With owned social marketing, you’re communicating with an audience who have already engaged with your brand or business. They have seen the social media icons bearing your names and tags in your shop or on your flyer, visited your website and followed you from there, or they may already be a repeat customer.

This is not to be confused with earned marketing, where you have garnered recognition or attention from outside resources that drive traffic to your owned channels. Earned social media marketing includes word of mouth from satisfied clients and industry influencers talking about your product with their own followers.
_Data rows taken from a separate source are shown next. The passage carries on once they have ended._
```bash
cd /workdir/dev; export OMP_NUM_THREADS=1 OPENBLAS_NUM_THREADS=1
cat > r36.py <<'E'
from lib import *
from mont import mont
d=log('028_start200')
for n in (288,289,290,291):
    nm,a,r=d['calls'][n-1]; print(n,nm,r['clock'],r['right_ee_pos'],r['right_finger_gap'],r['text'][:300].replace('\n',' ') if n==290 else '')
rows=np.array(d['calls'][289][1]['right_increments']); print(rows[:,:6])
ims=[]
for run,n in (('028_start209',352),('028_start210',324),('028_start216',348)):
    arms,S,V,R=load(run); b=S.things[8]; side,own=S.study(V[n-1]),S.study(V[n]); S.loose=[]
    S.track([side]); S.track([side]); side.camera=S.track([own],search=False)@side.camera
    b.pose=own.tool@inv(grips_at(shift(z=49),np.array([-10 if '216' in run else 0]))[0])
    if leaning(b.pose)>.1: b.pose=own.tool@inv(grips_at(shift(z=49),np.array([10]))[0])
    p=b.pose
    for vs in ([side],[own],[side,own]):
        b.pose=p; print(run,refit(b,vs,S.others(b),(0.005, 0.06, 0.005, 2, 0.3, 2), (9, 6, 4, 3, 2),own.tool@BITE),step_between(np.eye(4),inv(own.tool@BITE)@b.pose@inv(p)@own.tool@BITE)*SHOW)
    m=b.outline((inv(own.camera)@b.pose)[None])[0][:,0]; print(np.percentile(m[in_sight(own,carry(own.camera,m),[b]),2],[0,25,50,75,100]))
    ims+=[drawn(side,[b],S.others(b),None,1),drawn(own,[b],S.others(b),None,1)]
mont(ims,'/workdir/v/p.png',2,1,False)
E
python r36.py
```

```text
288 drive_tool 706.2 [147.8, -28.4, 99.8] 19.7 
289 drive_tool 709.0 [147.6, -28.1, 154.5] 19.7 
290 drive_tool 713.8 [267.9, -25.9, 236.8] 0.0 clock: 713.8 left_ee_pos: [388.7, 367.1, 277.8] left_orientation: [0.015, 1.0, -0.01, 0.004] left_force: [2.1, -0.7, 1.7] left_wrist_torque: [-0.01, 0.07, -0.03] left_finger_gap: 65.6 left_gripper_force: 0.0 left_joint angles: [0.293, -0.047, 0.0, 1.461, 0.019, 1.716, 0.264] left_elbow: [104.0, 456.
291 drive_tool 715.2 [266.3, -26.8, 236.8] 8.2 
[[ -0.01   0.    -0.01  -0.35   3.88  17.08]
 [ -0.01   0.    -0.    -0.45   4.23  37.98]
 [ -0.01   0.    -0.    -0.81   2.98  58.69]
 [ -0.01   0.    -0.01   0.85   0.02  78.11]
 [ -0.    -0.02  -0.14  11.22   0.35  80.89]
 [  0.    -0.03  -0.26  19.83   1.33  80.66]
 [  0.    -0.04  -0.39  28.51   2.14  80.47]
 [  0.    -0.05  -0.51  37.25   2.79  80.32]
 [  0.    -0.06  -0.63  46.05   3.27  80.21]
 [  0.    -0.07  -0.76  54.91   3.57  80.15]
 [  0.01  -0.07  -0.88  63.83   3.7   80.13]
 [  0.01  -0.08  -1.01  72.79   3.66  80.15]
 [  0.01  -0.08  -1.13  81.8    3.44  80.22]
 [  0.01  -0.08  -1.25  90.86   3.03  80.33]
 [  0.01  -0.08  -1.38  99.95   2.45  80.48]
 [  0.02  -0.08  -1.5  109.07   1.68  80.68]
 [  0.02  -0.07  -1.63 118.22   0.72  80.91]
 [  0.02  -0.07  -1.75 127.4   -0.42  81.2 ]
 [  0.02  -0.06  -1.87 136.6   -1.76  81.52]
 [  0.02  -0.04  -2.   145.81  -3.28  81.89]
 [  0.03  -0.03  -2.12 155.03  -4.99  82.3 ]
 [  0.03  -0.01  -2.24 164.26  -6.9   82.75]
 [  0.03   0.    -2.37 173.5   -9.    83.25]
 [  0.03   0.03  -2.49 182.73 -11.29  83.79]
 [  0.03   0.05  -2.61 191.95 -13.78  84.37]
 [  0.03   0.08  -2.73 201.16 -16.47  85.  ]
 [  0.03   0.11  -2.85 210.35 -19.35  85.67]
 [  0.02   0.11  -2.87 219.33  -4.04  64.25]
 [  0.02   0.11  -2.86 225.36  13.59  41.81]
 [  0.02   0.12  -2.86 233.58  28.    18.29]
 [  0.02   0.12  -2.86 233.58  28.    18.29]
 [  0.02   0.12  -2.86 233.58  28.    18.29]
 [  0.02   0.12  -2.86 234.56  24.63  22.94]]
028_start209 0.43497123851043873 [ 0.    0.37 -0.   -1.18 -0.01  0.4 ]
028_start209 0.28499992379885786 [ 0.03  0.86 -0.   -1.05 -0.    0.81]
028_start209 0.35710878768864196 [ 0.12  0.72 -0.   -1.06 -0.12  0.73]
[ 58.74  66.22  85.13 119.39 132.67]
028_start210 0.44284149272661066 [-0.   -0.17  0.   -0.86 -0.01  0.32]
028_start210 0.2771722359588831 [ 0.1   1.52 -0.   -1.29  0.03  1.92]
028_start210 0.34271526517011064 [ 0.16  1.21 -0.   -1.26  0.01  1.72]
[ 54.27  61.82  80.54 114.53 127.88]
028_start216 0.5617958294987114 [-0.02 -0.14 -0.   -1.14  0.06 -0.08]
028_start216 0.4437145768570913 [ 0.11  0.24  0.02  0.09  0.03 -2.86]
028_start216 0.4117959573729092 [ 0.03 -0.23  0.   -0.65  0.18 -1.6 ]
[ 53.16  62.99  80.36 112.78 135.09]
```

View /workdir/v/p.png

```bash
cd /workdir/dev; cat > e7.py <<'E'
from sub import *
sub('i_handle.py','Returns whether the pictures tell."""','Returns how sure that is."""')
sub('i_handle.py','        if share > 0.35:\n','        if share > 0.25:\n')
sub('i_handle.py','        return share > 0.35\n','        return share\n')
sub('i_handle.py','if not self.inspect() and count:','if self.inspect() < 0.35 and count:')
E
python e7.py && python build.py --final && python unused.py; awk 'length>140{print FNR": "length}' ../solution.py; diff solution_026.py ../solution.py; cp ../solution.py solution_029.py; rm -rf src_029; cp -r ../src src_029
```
Paid social media allows you to introduce your company, products and services to a wider audience, who may be interested in your offerings (but are not yet aware of your brand) through paid or sponsored advertisements.

The key distinguisher is that although earned social media marketing is free, you have no control over what is being said and how your brand is being promoted. We’ll focus on the types that you have control over: owned and paid social media marketing.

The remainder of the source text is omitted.